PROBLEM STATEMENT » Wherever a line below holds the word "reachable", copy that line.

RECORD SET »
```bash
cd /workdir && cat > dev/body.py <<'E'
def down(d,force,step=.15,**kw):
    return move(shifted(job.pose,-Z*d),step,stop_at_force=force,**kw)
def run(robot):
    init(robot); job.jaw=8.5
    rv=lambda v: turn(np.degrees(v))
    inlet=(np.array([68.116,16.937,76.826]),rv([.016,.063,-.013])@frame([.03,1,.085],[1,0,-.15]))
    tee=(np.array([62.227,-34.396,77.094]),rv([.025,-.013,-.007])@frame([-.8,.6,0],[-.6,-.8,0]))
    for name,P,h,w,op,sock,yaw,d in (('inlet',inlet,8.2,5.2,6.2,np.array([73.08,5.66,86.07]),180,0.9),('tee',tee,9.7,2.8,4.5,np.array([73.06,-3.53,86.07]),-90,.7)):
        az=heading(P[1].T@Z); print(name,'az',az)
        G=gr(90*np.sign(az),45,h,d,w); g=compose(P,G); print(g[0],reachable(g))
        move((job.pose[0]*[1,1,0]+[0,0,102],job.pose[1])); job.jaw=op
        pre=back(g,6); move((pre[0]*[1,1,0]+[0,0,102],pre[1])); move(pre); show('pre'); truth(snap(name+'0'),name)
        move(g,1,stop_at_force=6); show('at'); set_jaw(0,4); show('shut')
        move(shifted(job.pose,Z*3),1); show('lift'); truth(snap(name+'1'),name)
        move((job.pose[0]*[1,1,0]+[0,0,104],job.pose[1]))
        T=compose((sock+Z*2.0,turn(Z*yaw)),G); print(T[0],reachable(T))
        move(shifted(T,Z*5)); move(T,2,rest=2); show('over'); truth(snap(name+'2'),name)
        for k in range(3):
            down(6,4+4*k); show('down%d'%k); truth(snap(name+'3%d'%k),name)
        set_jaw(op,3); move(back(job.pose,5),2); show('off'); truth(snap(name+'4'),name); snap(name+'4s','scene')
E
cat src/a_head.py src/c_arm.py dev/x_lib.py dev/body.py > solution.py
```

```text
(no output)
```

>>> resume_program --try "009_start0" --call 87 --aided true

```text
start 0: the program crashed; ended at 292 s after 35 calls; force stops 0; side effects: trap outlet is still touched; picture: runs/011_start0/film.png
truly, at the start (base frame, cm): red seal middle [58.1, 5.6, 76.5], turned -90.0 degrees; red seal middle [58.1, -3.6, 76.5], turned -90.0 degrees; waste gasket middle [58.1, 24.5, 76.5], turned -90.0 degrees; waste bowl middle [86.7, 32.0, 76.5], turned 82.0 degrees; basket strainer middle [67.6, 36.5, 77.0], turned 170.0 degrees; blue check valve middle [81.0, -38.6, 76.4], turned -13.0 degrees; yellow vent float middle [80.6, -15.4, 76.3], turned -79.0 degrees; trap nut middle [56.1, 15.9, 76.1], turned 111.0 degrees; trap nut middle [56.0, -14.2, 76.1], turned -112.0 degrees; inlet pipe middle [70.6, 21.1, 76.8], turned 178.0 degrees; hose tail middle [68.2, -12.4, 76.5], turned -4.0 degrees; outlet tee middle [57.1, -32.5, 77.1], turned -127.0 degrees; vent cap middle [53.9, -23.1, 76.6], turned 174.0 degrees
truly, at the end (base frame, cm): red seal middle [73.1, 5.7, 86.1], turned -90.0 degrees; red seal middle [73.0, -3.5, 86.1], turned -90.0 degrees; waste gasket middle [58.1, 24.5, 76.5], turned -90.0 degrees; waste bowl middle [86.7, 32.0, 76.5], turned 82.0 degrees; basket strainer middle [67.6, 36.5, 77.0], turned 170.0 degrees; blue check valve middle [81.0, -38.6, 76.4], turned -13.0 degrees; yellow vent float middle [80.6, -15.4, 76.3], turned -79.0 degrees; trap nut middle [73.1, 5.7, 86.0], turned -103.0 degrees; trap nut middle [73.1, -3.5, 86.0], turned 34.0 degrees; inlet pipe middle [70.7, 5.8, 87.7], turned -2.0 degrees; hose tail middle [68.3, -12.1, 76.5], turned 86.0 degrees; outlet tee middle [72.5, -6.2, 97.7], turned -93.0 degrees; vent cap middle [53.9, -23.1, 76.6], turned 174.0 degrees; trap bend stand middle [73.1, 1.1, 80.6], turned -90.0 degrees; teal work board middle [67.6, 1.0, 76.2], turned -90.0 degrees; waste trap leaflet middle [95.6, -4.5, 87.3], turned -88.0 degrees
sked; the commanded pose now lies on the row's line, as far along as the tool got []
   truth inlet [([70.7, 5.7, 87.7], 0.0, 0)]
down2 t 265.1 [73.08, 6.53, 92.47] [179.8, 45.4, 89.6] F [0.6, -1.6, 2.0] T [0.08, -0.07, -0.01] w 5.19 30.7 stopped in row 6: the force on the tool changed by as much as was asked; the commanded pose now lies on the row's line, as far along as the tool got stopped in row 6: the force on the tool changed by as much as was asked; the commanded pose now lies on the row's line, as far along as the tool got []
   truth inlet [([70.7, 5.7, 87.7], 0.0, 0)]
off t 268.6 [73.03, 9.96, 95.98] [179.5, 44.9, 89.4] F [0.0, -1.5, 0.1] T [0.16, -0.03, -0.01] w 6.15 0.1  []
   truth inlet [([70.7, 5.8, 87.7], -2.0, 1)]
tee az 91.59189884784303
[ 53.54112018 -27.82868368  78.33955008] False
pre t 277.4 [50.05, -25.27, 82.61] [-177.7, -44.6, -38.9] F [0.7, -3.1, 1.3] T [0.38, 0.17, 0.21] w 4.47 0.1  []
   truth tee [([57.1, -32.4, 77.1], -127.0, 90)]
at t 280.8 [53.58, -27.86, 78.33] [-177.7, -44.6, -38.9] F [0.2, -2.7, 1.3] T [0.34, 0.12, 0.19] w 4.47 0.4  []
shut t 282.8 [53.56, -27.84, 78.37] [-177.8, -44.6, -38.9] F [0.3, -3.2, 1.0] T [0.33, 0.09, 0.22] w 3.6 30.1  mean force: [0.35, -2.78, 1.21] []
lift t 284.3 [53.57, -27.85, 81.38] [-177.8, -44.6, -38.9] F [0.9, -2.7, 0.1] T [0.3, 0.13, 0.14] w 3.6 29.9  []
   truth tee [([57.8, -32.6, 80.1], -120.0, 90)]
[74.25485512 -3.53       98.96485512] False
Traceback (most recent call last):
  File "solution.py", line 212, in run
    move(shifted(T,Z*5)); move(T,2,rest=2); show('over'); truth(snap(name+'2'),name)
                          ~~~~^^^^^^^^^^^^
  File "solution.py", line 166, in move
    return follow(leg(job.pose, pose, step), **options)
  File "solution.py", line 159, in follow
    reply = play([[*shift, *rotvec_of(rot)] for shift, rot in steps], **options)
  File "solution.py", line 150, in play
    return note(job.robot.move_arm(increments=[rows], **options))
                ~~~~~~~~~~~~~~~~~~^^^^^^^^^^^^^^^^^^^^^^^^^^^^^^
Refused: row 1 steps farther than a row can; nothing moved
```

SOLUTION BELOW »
        G=gr(90*np.sign(az),45,h,d,w); g=compose(P,G); print(g[0],reachable(g))
        T=compose((sock+Z*2.0,turn(Z*yaw)),G); print(T[0],reachable(T))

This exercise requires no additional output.